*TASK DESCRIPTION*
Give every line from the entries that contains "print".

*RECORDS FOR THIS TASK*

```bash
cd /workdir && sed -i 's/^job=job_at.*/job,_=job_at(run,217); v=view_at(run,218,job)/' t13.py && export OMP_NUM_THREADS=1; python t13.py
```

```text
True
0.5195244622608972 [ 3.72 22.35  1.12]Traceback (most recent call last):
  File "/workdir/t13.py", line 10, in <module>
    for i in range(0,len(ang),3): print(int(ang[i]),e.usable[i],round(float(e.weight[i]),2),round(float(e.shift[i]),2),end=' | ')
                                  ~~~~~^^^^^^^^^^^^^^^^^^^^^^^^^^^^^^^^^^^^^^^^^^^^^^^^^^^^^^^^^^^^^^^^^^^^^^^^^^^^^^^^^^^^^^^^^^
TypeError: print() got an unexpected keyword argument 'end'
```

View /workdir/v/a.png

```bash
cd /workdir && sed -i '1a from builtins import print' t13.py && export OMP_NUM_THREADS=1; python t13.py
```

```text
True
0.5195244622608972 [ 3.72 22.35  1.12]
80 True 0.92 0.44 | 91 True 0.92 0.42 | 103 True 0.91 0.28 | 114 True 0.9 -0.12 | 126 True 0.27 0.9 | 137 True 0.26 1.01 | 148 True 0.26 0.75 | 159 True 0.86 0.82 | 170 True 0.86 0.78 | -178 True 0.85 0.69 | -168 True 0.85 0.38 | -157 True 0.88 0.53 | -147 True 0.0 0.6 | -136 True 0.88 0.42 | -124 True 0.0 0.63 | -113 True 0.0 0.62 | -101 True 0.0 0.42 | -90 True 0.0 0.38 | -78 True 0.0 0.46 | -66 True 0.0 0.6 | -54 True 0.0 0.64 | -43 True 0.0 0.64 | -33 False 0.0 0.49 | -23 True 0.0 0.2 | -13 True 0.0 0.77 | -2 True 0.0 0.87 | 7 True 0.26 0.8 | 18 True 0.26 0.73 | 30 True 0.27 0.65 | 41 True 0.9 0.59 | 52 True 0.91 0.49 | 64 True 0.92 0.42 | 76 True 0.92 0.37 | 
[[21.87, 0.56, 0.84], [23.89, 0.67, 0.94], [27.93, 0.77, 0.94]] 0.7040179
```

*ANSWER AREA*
    for i in range(0,len(ang),3): print(int(ang[i]),e.usable[i],round(float(e.weight[i]),2),round(float(e.shift[i]),2),end=' | ')
TypeError: print() got an unexpected keyword argument 'end'
cd /workdir && sed -i '1a from builtins import print' t13.py && export OMP_NUM_THREADS=1; python t13.py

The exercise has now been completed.